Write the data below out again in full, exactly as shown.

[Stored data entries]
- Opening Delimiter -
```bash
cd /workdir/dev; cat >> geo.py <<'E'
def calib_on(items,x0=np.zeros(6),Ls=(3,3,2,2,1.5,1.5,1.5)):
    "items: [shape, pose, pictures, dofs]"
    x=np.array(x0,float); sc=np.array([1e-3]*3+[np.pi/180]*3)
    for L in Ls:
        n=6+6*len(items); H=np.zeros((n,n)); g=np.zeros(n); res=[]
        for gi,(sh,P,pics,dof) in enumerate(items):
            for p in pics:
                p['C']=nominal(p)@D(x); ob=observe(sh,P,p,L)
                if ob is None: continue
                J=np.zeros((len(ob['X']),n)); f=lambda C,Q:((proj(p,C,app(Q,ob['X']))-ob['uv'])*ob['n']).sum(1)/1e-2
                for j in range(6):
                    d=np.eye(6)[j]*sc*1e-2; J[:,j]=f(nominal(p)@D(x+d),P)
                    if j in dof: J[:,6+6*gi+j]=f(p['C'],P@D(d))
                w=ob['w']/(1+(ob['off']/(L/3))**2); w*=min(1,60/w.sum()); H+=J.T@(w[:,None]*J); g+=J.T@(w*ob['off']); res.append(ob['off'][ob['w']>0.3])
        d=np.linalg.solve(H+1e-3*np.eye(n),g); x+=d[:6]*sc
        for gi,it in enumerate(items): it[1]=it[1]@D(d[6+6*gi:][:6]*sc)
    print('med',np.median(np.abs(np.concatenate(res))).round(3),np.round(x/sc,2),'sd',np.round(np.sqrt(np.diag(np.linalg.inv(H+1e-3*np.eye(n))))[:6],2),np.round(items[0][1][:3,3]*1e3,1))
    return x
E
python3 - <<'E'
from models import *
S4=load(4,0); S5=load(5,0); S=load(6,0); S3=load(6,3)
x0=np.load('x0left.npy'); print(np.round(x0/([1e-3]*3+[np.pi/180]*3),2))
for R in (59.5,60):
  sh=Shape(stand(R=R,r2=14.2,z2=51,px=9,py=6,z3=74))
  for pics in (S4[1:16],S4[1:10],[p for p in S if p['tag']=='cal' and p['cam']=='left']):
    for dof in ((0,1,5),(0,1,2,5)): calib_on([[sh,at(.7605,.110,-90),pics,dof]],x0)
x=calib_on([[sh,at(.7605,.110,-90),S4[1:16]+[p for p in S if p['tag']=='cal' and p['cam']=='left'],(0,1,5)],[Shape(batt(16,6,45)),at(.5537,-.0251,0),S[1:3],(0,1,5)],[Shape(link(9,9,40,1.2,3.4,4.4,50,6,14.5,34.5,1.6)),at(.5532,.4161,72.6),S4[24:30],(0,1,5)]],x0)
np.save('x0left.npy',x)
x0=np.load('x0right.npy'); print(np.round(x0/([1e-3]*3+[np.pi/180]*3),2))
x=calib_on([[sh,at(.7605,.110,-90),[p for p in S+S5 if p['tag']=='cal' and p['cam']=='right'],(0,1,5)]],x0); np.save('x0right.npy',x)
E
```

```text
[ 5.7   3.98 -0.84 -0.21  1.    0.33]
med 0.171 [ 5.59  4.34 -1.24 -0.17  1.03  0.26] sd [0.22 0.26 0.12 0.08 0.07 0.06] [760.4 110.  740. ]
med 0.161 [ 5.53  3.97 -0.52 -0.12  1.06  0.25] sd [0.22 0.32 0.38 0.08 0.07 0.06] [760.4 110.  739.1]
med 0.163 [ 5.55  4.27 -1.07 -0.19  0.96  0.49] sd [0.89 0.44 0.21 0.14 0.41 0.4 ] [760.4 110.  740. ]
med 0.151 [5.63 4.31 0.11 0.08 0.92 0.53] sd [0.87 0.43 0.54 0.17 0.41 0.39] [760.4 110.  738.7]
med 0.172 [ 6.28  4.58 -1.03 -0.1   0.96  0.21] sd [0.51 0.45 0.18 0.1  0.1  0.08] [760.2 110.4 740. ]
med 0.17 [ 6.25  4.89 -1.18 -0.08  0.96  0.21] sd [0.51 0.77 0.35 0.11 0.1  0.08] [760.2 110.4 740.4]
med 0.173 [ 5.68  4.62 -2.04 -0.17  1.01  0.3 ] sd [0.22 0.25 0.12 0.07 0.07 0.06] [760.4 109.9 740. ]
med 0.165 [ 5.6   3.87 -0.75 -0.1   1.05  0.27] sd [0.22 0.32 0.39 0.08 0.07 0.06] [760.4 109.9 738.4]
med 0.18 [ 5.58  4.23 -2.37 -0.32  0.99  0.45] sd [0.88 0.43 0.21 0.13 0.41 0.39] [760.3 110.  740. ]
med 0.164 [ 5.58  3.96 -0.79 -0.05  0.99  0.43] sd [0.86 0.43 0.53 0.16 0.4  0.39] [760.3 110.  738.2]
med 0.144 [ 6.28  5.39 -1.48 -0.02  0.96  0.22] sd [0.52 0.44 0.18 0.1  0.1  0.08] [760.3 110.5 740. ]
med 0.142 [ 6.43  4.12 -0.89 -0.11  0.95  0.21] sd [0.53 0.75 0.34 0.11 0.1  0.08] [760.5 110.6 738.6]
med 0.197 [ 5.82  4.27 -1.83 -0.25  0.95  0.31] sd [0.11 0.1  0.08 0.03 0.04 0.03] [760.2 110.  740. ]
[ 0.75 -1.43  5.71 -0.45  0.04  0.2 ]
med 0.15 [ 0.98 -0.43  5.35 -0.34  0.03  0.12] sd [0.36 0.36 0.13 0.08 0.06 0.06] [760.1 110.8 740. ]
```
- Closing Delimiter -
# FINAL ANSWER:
```bash
cd /workdir/dev; cat >> geo.py <<'E'
def calib_on(items,x0=np.zeros(6),Ls=(3,3,2,2,1.5,1.5,1.5)):
    "items: [shape, pose, pictures, dofs]"
    x=np.array(x0,float); sc=np.array([1e-3]*3+[np.pi/180]*3)
    for L in Ls:
        n=6+6*len(items); H=np.zeros((n,n)); g=np.zeros(n); res=[]
        for gi,(sh,P,pics,dof) in enumerate(items):
            for p in pics:
                p['C']=nominal(p)@D(x); ob=observe(sh,P,p,L)
                if ob is None: continue
                J=np.zeros((len(ob['X']),n)); f=lambda C,Q:((proj(p,C,app(Q,ob['X']))-ob['uv'])*ob['n']).sum(1)/1e-2
                for j in range(6):
                    d=np.eye(6)[j]*sc*1e-2; J[:,j]=f(nominal(p)@D(x+d),P)
                    if j in dof: J[:,6+6*gi+j]=f(p['C'],P@D(d))
                w=ob['w']/(1+(ob['off']/(L/3))**2); w*=min(1,60/w.sum()); H+=J.T@(w[:,None]*J); g+=J.T@(w*ob['off']); res.append(ob['off'][ob['w']>0.3])
        d=np.linalg.solve(H+1e-3*np.eye(n),g); x+=d[:6]*sc
        for gi,it in enumerate(items): it[1]=it[1]@D(d[6+6*gi:][:6]*sc)
    print('med',np.median(np.abs(np.concatenate(res))).round(3),np.round(x/sc,2),'sd',np.round(np.sqrt(np.diag(np.linalg.inv(H+1e-3*np.eye(n))))[:6],2),np.round(items[0][1][:3,3]*1e3,1))
    return x
E
python3 - <<'E'
from models import *
S4=load(4,0); S5=load(5,0); S=load(6,0); S3=load(6,3)
x0=np.load('x0left.npy'); print(np.round(x0/([1e-3]*3+[np.pi/180]*3),2))
for R in (59.5,60):
  sh=Shape(stand(R=R,r2=14.2,z2=51,px=9,py=6,z3=74))
  for pics in (S4[1:16],S4[1:10],[p for p in S if p['tag']=='cal' and p['cam']=='left']):
    for dof in ((0,1,5),(0,1,2,5)): calib_on([[sh,at(.7605,.110,-90),pics,dof]],x0)
x=calib_on([[sh,at(.7605,.110,-90),S4[1:16]+[p for p in S if p['tag']=='cal' and p['cam']=='left'],(0,1,5)],[Shape(batt(16,6,45)),at(.5537,-.0251,0),S[1:3],(0,1,5)],[Shape(link(9,9,40,1.2,3.4,4.4,50,6,14.5,34.5,1.6)),at(.5532,.4161,72.6),S4[24:30],(0,1,5)]],x0)
np.save('x0left.npy',x)
x0=np.load('x0right.npy'); print(np.round(x0/([1e-3]*3+[np.pi/180]*3),2))
x=calib_on([[sh,at(.7605,.110,-90),[p for p in S+S5 if p['tag']=='cal' and p['cam']=='right'],(0,1,5)]],x0); np.save('x0right.npy',x)
E
```

```text
[ 5.7   3.98 -0.84 -0.21  1.    0.33]
med 0.171 [ 5.59  4.34 -1.24 -0.17  1.03  0.26] sd [0.22 0.26 0.12 0.08 0.07 0.06] [760.4 110.  740. ]
med 0.161 [ 5.53  3.97 -0.52 -0.12  1.06  0.25] sd [0.22 0.32 0.38 0.08 0.07 0.06] [760.4 110.  739.1]
med 0.163 [ 5.55  4.27 -1.07 -0.19  0.96  0.49] sd [0.89 0.44 0.21 0.14 0.41 0.4 ] [760.4 110.  740. ]
med 0.151 [5.63 4.31 0.11 0.08 0.92 0.53] sd [0.87 0.43 0.54 0.17 0.41 0.39] [760.4 110.  738.7]
med 0.172 [ 6.28  4.58 -1.03 -0.1   0.96  0.21] sd [0.51 0.45 0.18 0.1  0.1  0.08] [760.2 110.4 740. ]
med 0.17 [ 6.25  4.89 -1.18 -0.08  0.96  0.21] sd [0.51 0.77 0.35 0.11 0.1  0.08] [760.2 110.4 740.4]
med 0.173 [ 5.68  4.62 -2.04 -0.17  1.01  0.3 ] sd [0.22 0.25 0.12 0.07 0.07 0.06] [760.4 109.9 740. ]
med 0.165 [ 5.6   3.87 -0.75 -0.1   1.05  0.27] sd [0.22 0.32 0.39 0.08 0.07 0.06] [760.4 109.9 738.4]
med 0.18 [ 5.58  4.23 -2.37 -0.32  0.99  0.45] sd [0.88 0.43 0.21 0.13 0.41 0.39] [760.3 110.  740. ]
med 0.164 [ 5.58  3.96 -0.79 -0.05  0.99  0.43] sd [0.86 0.43 0.53 0.16 0.4  0.39] [760.3 110.  738.2]
med 0.144 [ 6.28  5.39 -1.48 -0.02  0.96  0.22] sd [0.52 0.44 0.18 0.1  0.1  0.08] [760.3 110.5 740. ]
med 0.142 [ 6.43  4.12 -0.89 -0.11  0.95  0.21] sd [0.53 0.75 0.34 0.11 0.1  0.08] [760.5 110.6 738.6]
med 0.197 [ 5.82  4.27 -1.83 -0.25  0.95  0.31] sd [0.11 0.1  0.08 0.03 0.04 0.03] [760.2 110.  740. ]
[ 0.75 -1.43  5.71 -0.45  0.04  0.2 ]
med 0.15 [ 0.98 -0.43  5.35 -0.34  0.03  0.12] sd [0.36 0.36 0.13 0.08 0.06 0.06] [760.1 110.8 740. ]
```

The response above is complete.